Erinnerung an einen polnischen Sommer

Leba gefiel mir sofort. Die Stadt an der polnischen Ostsee. Es ist dreißig Jahre her. Noch in der kommunistischen Zeit (was man natürlich in Anführungsstriche setzen müsste). Überall Läden und Kioske, mondäne Pavillons. Über eine große Fläche verteilten sich Zelt- Camping-, Fußball- und Rummelplätze, Kinderferienlager, ein Naturpark, übervölkerte und leere Strände. Der Sand sehr fein und sehr weiß. In meinem Kopf sang Halina Frackowiak „Du liebst noch das Mädchen”. Es gab Rybi (Fische), Frytki (Fritten), Placki (Puffer) und Lody (Eis). Auf den Straßen dicke Westwagen mit polnischen Kennzeichen, wie auch immer das ging.

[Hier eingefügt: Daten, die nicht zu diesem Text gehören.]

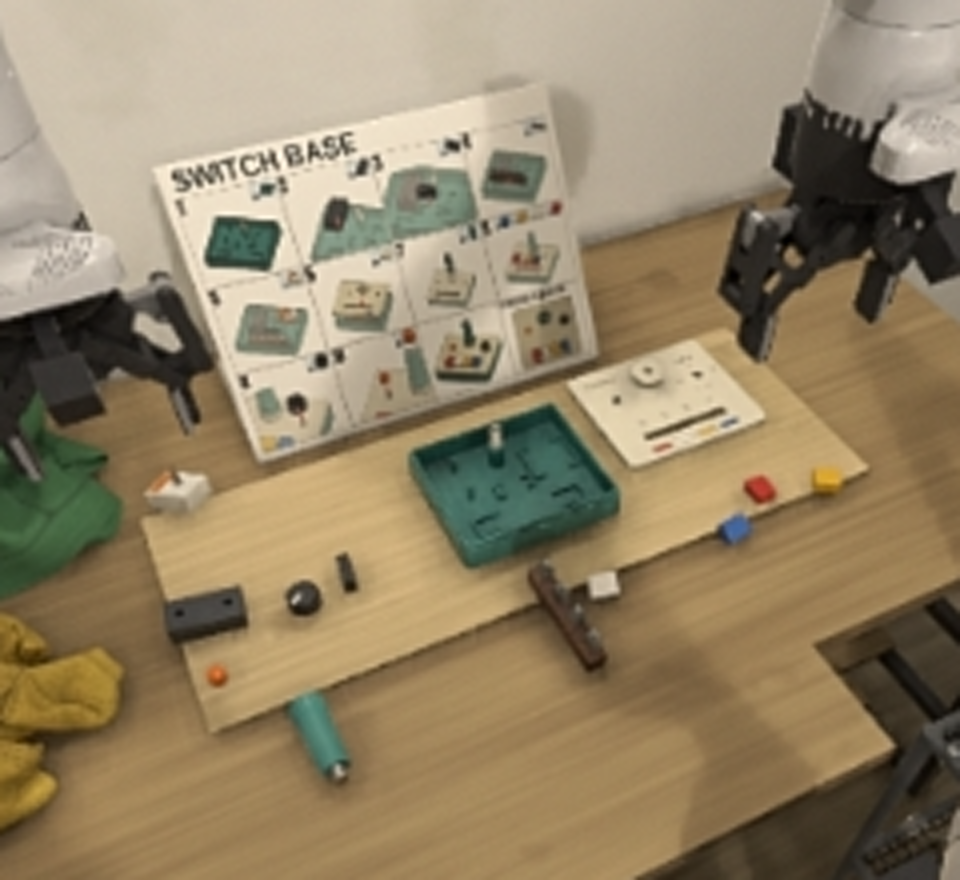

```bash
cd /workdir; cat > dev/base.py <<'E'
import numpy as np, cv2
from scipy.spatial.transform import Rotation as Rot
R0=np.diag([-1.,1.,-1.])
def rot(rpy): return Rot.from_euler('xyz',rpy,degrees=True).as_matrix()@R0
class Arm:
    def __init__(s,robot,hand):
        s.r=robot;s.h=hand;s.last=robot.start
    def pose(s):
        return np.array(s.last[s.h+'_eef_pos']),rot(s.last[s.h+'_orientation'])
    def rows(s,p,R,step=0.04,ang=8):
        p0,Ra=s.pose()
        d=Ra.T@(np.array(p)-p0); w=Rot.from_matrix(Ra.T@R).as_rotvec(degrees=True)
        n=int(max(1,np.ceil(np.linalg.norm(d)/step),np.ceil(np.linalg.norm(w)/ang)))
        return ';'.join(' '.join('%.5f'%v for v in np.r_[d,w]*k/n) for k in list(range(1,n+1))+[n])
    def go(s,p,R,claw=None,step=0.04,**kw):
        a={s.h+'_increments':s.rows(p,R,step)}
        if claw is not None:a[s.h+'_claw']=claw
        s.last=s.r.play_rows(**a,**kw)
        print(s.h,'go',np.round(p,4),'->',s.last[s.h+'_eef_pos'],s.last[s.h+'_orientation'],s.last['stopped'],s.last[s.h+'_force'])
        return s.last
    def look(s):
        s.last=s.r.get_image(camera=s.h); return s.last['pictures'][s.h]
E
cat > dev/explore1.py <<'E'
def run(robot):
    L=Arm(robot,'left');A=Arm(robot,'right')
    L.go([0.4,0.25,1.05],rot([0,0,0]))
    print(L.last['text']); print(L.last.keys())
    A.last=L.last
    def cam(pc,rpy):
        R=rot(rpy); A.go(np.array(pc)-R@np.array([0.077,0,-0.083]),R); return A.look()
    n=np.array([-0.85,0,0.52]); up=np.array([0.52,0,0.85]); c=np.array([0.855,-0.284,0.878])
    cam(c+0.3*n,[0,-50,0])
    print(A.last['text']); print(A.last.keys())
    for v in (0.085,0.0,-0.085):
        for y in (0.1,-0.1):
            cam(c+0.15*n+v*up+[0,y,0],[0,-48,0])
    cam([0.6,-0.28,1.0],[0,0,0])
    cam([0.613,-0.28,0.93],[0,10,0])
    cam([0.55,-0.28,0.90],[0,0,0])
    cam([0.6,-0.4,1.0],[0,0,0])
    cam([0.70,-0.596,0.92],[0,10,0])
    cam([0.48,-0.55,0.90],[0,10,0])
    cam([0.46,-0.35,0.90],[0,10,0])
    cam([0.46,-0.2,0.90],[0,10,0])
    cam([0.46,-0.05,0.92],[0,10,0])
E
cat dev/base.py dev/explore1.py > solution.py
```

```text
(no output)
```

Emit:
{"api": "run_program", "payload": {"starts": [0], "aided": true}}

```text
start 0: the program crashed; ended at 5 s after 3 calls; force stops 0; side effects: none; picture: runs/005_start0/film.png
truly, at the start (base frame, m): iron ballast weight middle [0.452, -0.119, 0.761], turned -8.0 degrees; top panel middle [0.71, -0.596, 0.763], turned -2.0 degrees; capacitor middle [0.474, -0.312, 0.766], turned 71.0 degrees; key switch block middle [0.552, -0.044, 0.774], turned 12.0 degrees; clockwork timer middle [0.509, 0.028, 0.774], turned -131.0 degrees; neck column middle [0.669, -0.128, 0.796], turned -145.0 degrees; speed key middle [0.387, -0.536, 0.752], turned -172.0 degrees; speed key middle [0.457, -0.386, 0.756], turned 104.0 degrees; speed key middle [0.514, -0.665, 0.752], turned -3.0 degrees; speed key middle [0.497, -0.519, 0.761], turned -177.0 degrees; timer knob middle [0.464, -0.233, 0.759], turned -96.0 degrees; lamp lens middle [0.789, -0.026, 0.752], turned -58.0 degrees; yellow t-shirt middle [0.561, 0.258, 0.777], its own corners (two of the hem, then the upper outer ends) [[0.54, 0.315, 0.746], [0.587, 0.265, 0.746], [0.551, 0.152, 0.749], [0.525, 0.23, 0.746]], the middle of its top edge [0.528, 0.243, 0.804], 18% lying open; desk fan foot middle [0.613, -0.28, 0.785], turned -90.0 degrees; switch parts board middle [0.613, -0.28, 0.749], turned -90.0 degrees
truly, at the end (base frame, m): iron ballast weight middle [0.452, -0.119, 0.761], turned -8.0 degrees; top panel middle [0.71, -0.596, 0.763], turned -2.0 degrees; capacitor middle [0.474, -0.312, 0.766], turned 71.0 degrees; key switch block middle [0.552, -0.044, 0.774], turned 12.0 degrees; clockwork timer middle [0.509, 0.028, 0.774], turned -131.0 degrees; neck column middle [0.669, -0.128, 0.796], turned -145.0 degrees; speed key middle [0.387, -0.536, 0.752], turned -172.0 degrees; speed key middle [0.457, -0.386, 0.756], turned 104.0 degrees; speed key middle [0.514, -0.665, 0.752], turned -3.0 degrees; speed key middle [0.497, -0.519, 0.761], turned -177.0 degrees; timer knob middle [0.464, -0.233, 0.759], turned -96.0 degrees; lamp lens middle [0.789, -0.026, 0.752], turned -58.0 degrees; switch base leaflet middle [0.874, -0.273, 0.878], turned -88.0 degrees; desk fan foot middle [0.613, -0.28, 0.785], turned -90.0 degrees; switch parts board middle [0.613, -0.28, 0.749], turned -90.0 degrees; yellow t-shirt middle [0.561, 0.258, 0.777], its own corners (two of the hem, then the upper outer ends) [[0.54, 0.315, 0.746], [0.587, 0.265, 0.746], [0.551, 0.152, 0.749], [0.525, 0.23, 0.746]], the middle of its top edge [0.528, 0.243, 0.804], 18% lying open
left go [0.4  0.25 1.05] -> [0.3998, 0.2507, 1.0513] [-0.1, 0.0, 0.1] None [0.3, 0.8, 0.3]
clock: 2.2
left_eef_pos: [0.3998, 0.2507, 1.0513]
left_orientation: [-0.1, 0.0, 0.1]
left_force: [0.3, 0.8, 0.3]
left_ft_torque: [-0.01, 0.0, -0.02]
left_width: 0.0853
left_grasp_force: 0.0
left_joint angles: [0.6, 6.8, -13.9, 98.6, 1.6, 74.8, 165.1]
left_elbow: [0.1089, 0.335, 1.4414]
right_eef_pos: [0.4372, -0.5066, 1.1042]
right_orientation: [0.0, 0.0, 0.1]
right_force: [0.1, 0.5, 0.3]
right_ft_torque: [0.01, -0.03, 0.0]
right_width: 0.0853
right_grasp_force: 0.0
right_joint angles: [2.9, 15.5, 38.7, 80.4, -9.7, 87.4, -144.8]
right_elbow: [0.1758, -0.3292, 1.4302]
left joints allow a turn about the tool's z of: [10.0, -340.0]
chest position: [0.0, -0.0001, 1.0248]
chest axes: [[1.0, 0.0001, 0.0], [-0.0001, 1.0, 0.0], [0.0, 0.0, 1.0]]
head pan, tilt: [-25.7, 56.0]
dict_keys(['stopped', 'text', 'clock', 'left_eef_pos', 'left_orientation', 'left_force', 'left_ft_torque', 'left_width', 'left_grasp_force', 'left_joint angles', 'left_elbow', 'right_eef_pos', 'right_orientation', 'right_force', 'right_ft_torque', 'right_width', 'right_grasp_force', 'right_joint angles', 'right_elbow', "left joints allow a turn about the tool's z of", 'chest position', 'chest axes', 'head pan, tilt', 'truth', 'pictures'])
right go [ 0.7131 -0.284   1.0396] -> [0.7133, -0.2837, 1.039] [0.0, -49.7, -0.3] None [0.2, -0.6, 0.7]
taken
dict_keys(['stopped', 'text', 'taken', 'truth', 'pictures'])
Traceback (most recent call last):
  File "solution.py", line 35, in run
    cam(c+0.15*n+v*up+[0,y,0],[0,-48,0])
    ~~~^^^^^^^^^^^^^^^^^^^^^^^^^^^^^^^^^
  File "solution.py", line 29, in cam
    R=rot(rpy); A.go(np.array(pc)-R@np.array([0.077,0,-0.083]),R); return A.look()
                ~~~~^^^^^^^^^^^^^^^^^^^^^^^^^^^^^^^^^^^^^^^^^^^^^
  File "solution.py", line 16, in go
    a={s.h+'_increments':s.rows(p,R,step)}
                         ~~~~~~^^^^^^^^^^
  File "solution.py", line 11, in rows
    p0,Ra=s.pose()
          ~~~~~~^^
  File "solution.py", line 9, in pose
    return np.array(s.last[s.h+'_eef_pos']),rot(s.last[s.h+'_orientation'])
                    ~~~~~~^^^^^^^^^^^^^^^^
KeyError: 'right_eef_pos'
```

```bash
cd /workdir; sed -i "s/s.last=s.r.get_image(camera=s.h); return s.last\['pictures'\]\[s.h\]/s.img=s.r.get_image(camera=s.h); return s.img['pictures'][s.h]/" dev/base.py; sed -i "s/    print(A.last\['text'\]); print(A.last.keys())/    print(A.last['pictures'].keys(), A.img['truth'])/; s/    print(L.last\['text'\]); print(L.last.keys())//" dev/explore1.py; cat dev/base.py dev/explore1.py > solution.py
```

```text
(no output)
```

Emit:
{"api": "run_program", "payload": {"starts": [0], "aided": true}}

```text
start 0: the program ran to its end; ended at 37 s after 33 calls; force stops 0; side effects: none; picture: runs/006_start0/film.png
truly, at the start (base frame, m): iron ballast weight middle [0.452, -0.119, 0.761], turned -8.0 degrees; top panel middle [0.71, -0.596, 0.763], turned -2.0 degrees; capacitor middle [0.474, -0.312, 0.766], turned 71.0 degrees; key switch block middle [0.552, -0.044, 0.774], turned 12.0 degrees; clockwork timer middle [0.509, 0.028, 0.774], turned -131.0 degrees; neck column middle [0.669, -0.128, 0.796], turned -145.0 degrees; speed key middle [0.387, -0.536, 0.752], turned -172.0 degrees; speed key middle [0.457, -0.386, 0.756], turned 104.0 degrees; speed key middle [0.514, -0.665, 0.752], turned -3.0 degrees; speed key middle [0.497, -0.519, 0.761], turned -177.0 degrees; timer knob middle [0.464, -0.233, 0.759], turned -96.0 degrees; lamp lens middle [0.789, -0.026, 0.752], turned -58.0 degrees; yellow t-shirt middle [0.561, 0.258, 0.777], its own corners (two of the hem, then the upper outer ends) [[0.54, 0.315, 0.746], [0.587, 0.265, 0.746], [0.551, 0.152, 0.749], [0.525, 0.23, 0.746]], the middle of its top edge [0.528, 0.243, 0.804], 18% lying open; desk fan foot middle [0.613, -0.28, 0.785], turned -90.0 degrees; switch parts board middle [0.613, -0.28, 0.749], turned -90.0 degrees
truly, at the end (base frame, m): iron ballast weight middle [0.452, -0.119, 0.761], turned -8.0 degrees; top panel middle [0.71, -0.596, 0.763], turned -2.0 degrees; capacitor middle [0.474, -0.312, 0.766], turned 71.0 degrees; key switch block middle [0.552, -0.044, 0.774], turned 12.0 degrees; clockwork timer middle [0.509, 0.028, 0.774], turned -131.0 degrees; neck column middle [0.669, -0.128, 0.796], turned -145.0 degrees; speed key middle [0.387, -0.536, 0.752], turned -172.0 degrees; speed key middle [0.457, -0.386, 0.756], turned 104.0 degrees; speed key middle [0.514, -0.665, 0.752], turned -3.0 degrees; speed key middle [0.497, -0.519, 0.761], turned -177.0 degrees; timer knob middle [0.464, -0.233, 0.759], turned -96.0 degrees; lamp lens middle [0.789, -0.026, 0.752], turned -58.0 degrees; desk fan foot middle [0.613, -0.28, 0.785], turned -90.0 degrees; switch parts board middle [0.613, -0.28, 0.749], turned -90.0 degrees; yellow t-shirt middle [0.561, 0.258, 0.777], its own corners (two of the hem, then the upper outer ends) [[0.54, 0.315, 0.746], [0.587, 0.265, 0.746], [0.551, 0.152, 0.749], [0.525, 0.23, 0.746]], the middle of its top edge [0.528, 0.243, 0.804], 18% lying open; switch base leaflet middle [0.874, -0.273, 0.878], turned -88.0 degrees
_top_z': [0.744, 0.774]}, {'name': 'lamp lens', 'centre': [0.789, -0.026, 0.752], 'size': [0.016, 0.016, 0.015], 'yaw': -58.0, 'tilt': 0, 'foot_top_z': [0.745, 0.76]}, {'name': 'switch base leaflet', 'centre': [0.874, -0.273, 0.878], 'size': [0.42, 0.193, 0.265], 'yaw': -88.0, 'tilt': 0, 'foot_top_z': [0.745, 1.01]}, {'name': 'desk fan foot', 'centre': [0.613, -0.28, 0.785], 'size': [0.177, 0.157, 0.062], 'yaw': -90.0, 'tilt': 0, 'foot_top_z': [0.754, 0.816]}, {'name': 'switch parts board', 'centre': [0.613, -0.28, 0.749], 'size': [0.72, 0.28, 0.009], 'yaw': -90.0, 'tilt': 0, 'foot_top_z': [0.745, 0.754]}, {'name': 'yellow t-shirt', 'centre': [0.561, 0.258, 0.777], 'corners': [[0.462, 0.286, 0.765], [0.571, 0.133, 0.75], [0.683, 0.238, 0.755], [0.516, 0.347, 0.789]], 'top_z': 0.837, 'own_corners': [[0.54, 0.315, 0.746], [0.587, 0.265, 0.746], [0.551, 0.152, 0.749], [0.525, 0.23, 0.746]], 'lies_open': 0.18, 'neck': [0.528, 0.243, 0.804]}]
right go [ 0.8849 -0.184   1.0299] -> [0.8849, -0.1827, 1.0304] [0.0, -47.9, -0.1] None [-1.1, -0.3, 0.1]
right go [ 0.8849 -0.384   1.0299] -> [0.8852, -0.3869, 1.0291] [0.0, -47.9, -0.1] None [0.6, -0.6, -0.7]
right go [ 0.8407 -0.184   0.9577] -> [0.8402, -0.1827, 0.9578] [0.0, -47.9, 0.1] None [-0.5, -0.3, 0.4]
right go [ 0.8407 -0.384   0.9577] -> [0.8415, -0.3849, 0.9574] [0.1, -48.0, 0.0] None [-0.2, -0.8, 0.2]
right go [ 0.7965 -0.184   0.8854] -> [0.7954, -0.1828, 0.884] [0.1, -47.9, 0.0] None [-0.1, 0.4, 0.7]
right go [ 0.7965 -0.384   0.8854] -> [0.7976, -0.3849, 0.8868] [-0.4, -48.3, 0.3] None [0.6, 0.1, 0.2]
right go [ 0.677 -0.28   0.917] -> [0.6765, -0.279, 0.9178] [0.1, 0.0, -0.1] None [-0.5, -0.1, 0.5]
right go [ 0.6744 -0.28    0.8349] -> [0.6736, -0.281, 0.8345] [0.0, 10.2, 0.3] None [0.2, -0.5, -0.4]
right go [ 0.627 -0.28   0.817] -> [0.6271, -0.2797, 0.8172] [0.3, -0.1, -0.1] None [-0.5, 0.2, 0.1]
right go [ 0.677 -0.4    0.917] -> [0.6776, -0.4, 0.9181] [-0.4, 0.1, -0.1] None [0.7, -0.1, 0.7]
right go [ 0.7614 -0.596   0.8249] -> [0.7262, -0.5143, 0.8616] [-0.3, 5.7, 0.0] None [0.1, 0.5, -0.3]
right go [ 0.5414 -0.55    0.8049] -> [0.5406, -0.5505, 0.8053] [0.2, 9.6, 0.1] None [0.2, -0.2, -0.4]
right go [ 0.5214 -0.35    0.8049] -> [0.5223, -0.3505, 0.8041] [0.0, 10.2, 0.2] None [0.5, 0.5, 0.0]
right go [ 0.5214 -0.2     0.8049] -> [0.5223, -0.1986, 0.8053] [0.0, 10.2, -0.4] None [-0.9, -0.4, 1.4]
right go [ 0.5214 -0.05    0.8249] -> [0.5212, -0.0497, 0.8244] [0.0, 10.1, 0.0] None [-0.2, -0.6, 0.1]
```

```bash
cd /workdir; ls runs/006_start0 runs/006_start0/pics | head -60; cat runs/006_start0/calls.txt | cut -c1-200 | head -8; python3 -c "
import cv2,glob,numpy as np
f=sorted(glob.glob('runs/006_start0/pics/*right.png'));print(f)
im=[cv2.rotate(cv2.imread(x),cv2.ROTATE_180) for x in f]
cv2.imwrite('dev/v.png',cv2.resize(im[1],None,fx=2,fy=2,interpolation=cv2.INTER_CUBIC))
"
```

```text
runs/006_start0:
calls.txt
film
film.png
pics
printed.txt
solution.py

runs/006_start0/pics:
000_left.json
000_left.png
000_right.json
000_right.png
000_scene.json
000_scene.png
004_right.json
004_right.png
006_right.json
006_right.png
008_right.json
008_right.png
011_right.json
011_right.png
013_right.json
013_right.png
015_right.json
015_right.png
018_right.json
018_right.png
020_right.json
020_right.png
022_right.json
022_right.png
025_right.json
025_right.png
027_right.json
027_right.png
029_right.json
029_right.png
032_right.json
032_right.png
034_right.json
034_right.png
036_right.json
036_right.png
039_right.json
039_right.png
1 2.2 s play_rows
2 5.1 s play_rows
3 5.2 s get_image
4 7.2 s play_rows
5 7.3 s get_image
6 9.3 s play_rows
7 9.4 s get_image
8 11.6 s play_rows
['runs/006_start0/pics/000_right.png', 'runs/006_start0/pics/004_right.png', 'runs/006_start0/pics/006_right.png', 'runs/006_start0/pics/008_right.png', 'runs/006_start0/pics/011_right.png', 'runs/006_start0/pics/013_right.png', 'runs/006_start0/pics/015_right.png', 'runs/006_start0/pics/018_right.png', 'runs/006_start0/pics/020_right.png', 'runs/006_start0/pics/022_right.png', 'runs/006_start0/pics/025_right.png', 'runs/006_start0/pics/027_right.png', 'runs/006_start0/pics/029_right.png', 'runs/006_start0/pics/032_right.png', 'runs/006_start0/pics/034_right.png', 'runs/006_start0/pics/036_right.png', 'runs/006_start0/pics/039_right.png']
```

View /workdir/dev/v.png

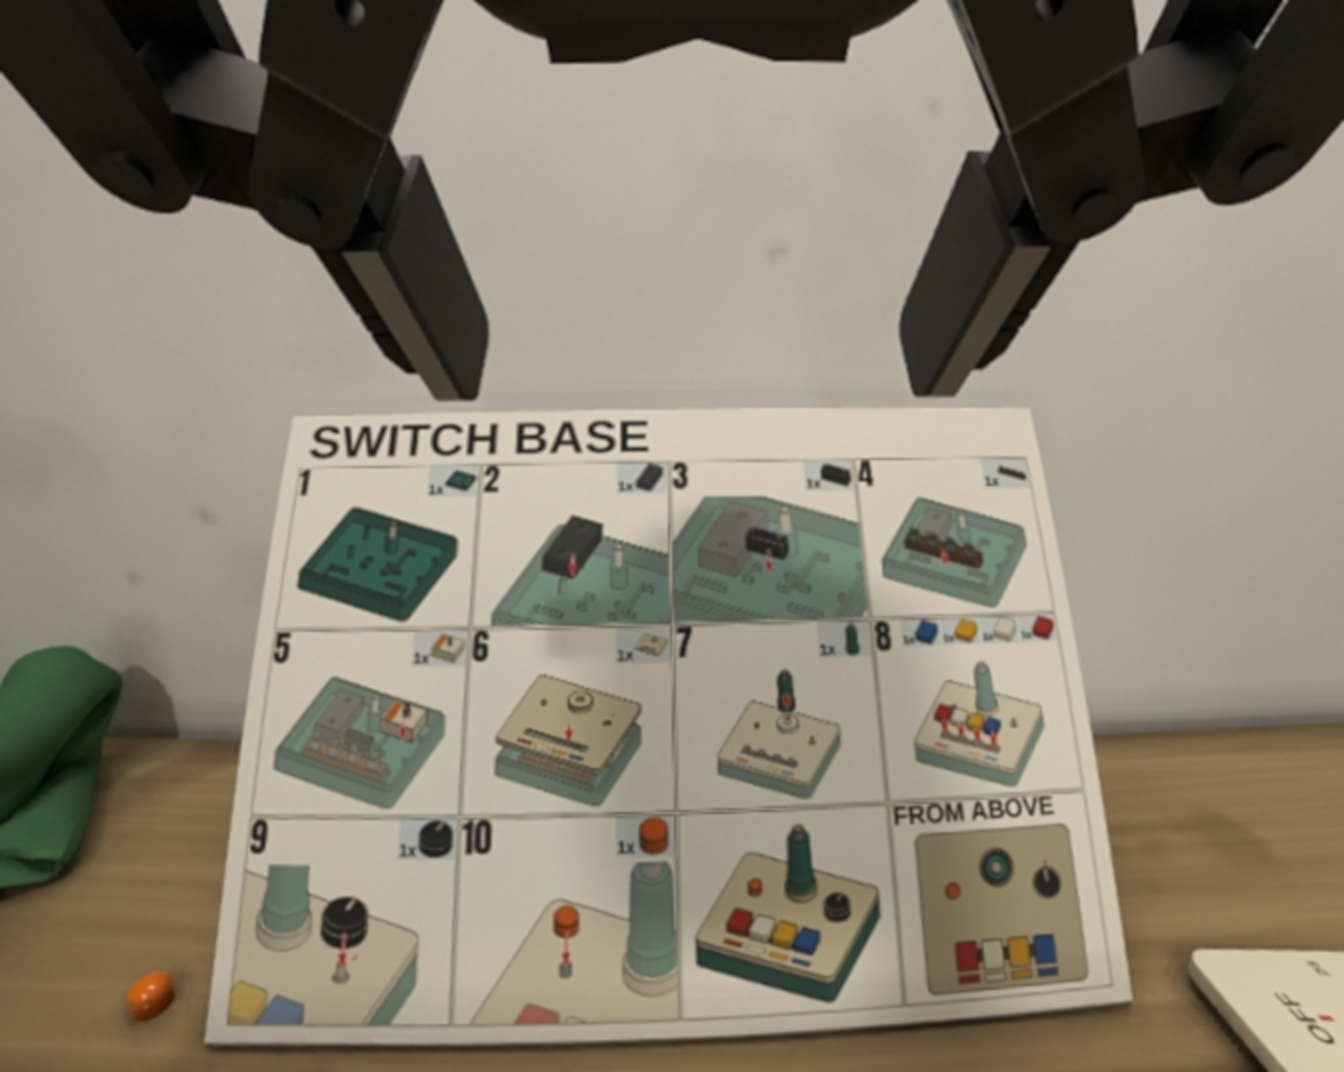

Wir wohnten bei Frau J. Ihr Mann, der ehemals eine Firma als Schildermaler betrieb, trug seit unlängst eine Beinprothese, hatte die Firma aufgegeben und spielte seine Rolle als Randfigur. Damals, im Juni, hatte Frau J. im Seitenflügel des Hauses und verschiedenen Anbauten drei dreiköpfige Familien untergebracht, die ihr pro Tag 225 Mark einbrachten. Im Kernsommer wurde auch das Vorderhaus vermietet, in jenem Jahr wurde aus Dresden die Schauspielerin Böhme nebst Familie erwartet, die Familie J. musste sich dann wohl unsichtbar machen. Frau J. erklärte, dass sie „an Unsere” prinzipiell nicht mehr vermiete.  Sie habe nichts dagegen, dass getrunken wird, aber wenn sie um die Wette saufen und zählen, wer die größere Menge leerer Flaschen vorweisen kann, dann gehe ihr das zu weit.

Vormittags lagen wir am Strand, Mittag aßen wir im Gemeinschaftsraum bei Frau J., nachmittags schliefen wir, das Seeklima machte müde. Abends durchstreiften wir die Promenade und die Bars, nachts vernahmen wir aus der Ferne die Sehnsuchtsschreie der Discostars. Boney M., Baccara, Pussycat, Bonnie Tyler. Georgie and the Rivers of Babylon waren dann für immer mit der polnischen Ostsee verbunden. In Lebork, der nächstgrößeren Stadt im Binnenland, erzählte uns ein alter Mann, dass er schon eine Woche lang kein Brot mehr bekommen habe. Breshnews Soldaten hätten alles aufgefressen.  Die Gedanken strömten groß, belanglos und vage dahin. Den Sand, sagte Frau J., werden Sie noch ein halbes Jahr mit sich herumtragen. Sie hatte recht; wie in allen anderen Fragen auch.

Die Ostsee in Polen …

Vater, Mutter, Wolken, Kind © Christian Brachwitz

Vater, Mutter, Wolken, Kind
© Christian Brachwitz

… oder der Himmel über uns allen? Beides bemerkenswert. Wir wollen festhalten, wie die Sonne ins Meer eintaucht. Was heißt wir. Die Frau, die für die Romantik in der Familie zuständig ist. Das Kind ist desinteressiert. Der Mann vergisst, den Bauch einzuziehen. Die Pepsi-Cola ist immer dabei. Befürchtungen, dass die dünnen Rohre den Ausguck und die Familie nicht werden halten können, sind unbegründet. Die Wolken haben so eine flüchtige Struktur. Sie wollen nach Westen. So ist es schon immer gewesen. Und es war schon immer ansteckend. Die Wolken sind frei, die Gedanken auch, die Grenzen offen, mehr oder minder.